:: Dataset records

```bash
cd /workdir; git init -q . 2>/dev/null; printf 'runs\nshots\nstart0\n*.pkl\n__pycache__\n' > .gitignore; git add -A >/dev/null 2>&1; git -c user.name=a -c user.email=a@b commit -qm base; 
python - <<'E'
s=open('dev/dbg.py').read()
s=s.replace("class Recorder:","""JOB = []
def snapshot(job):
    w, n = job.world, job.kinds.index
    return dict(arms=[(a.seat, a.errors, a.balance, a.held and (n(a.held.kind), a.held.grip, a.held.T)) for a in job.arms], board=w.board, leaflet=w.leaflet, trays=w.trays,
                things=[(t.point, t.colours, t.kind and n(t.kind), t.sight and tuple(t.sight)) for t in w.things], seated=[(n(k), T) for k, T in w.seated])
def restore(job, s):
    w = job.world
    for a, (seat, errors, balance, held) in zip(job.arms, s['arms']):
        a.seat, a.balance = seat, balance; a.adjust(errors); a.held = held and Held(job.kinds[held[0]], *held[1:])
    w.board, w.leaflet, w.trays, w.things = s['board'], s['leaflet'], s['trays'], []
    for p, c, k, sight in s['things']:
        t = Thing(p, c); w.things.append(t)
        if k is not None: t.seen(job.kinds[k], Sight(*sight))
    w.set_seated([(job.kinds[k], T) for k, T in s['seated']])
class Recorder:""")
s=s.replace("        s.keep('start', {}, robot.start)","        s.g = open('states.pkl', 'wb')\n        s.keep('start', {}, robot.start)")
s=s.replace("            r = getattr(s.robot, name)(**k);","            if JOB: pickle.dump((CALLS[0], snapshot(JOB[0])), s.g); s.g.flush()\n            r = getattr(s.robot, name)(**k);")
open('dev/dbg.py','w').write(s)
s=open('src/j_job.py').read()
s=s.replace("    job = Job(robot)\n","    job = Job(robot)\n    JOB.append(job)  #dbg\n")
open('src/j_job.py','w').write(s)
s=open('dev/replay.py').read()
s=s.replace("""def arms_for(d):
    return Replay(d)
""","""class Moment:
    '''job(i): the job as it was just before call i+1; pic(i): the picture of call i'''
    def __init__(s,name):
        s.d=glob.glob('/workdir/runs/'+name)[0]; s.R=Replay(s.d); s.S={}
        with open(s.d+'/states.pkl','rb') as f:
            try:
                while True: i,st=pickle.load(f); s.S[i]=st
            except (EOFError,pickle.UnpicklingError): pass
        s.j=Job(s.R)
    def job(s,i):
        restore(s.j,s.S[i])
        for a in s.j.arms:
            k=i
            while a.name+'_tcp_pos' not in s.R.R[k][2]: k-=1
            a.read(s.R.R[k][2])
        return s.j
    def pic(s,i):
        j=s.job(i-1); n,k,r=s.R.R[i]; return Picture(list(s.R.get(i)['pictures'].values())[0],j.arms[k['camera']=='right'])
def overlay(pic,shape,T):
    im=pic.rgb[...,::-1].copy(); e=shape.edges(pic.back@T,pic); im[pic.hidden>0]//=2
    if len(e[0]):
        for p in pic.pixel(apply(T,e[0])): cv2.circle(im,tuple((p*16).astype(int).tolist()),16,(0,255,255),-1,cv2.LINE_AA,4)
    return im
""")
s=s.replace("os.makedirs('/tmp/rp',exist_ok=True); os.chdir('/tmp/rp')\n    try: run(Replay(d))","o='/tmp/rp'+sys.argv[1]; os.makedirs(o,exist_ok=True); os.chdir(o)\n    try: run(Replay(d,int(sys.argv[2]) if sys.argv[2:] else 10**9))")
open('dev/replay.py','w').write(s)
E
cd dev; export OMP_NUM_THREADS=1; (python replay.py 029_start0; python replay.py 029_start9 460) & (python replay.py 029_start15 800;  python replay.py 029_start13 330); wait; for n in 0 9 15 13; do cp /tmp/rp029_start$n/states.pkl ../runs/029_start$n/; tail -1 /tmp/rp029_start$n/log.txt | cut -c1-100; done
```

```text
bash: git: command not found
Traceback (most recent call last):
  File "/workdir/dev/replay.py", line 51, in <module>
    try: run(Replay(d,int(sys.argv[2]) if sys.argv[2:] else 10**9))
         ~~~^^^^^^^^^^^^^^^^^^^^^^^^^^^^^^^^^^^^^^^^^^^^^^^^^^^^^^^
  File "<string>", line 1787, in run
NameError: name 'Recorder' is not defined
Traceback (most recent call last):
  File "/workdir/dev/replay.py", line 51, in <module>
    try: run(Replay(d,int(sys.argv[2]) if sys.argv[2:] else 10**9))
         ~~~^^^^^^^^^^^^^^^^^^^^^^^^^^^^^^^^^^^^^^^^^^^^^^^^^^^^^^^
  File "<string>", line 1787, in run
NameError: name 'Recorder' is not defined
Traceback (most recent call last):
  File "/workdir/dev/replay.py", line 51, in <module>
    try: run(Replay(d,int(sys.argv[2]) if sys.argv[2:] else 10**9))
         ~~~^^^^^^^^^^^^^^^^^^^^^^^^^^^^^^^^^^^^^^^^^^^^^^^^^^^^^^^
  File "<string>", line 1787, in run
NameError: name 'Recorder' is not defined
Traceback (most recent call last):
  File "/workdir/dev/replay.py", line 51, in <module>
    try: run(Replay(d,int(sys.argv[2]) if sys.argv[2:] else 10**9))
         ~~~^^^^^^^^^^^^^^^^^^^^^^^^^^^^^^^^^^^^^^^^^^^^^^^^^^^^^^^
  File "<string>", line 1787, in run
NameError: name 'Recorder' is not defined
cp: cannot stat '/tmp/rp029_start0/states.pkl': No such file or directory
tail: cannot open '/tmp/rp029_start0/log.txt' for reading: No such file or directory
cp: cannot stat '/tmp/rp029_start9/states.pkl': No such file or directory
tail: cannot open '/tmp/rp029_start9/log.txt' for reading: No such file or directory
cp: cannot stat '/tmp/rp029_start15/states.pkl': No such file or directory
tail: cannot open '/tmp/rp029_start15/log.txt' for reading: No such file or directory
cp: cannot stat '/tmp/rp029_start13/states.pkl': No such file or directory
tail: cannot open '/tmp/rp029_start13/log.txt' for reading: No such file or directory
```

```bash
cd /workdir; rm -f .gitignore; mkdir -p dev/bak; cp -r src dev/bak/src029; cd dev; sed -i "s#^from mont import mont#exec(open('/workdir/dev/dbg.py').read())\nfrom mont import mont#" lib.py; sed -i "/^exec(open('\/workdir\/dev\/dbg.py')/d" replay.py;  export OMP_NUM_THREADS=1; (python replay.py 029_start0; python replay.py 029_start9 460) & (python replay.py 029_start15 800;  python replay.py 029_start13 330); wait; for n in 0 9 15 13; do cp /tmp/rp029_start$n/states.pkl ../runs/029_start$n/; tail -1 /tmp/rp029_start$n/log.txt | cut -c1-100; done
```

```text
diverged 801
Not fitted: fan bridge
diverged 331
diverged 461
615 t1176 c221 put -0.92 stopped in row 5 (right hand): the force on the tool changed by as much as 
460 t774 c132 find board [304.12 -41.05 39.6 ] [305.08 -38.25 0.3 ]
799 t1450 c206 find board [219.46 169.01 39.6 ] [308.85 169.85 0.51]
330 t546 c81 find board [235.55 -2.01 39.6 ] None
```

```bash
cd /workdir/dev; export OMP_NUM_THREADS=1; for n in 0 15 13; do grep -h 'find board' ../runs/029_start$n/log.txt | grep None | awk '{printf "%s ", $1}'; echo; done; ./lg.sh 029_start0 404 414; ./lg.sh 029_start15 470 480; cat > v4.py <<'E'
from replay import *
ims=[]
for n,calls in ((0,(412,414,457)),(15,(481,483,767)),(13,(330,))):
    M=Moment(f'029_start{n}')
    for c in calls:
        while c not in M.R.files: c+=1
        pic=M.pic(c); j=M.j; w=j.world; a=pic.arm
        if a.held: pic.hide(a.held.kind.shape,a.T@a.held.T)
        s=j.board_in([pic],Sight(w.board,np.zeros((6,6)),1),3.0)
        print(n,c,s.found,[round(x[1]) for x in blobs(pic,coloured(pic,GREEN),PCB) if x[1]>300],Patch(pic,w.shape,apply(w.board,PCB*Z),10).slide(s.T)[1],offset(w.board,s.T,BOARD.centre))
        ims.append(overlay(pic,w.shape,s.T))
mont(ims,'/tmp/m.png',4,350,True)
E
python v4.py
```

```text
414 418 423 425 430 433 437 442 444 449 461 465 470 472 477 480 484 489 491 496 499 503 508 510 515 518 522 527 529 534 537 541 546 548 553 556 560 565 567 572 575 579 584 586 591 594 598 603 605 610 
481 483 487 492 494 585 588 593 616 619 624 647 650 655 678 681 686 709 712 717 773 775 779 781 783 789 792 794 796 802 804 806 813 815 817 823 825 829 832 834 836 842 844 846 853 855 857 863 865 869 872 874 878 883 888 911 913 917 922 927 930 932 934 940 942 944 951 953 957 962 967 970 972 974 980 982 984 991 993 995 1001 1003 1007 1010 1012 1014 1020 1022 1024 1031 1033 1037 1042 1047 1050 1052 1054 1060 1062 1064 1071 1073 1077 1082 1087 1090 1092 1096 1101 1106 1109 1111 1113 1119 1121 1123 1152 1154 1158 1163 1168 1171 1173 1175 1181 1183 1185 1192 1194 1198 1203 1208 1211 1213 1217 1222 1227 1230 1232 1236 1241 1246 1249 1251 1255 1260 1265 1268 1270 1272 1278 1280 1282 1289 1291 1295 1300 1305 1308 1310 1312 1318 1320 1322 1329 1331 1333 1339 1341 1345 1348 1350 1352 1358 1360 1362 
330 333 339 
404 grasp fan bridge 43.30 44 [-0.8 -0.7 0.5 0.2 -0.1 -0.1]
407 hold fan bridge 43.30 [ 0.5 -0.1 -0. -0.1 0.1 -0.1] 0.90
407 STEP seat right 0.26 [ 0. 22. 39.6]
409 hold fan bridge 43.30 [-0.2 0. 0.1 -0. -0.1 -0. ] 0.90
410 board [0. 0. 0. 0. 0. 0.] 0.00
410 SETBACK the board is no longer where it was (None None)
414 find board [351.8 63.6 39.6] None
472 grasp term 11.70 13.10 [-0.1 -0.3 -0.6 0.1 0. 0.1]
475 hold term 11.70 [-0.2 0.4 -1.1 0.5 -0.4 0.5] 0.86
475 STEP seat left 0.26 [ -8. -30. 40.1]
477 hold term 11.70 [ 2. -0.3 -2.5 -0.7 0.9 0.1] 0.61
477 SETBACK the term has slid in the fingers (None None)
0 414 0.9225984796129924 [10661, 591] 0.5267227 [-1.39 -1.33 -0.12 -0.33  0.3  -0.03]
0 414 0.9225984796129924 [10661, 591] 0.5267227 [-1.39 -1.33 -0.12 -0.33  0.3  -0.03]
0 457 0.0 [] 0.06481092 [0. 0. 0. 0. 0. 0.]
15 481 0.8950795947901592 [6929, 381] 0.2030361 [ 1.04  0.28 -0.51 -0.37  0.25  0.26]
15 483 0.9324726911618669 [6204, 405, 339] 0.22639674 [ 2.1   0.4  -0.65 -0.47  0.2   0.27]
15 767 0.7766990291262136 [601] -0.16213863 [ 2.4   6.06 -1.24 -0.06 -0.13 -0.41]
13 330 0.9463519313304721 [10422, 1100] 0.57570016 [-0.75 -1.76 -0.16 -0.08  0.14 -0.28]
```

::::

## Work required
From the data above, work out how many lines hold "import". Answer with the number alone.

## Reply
2